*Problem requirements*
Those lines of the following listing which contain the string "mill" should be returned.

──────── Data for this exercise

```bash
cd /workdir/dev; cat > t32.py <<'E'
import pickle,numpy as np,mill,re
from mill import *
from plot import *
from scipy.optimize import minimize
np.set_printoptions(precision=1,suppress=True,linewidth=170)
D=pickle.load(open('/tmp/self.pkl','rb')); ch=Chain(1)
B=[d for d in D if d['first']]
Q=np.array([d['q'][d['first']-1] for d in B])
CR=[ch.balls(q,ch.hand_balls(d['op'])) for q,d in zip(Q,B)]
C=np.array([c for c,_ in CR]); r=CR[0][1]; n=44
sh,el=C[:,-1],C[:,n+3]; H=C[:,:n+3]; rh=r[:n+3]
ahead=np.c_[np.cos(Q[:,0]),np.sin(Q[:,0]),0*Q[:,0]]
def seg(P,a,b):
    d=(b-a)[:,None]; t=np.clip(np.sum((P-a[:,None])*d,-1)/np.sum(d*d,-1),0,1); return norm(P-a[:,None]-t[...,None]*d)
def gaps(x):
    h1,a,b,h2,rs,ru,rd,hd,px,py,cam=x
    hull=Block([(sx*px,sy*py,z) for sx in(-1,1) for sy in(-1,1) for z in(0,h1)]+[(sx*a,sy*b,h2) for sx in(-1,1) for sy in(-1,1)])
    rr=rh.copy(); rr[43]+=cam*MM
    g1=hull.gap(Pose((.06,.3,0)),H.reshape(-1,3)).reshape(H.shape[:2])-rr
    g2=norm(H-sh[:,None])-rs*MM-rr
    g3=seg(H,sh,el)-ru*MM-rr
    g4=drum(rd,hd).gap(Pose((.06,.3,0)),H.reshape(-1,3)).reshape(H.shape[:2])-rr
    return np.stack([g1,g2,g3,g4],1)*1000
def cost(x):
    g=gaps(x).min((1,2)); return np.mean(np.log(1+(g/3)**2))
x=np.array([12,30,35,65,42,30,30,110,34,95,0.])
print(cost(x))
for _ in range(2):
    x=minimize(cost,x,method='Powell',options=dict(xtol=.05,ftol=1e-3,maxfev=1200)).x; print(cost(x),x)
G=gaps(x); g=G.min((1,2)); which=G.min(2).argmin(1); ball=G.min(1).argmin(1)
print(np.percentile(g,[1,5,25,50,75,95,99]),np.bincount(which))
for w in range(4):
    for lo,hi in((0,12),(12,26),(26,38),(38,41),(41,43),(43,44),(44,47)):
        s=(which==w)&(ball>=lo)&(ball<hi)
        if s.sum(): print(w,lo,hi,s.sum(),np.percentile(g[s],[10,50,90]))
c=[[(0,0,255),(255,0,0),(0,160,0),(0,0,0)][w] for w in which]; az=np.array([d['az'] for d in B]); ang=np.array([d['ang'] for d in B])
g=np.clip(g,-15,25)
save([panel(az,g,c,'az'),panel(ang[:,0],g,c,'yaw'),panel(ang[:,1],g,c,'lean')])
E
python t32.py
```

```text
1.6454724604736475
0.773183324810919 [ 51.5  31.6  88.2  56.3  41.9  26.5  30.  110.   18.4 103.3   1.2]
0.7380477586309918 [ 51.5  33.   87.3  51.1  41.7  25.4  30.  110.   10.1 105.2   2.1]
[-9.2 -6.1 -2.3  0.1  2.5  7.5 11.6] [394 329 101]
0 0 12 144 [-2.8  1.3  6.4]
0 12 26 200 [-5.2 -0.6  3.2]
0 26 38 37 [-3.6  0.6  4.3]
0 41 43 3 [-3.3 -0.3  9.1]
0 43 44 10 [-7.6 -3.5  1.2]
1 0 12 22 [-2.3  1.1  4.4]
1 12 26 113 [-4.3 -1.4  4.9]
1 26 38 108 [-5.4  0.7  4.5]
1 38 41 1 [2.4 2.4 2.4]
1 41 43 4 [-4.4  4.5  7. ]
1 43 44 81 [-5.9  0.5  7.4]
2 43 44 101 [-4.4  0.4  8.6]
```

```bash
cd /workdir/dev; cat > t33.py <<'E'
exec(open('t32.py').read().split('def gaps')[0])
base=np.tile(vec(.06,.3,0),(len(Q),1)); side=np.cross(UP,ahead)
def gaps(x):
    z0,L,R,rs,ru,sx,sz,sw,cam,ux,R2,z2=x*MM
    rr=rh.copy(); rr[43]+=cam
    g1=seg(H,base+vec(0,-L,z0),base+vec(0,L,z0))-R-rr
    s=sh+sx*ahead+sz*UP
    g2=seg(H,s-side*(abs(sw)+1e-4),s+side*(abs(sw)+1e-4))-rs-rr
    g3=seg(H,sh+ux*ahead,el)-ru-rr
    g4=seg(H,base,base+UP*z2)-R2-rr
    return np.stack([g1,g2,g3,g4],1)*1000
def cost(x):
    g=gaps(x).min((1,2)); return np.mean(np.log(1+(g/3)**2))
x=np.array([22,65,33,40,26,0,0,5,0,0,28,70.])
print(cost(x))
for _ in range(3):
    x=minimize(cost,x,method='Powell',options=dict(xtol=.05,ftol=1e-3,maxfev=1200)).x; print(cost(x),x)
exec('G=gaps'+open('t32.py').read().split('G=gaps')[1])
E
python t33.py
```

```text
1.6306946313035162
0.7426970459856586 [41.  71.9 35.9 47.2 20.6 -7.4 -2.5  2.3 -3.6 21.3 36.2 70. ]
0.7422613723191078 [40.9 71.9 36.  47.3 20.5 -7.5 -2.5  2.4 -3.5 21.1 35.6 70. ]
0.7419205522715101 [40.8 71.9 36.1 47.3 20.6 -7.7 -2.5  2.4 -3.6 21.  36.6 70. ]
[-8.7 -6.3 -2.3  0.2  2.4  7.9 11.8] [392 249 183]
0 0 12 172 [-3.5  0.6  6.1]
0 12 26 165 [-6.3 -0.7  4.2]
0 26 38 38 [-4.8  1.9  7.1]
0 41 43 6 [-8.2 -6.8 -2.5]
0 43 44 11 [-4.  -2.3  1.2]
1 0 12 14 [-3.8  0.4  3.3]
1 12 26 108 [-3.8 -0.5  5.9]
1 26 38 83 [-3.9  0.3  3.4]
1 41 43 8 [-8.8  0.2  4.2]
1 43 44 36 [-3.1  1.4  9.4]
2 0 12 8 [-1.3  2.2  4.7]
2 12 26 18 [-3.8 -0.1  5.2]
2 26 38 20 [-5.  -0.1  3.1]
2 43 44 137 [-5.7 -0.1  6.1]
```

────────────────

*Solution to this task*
import pickle,numpy as np,mill,re
from mill import *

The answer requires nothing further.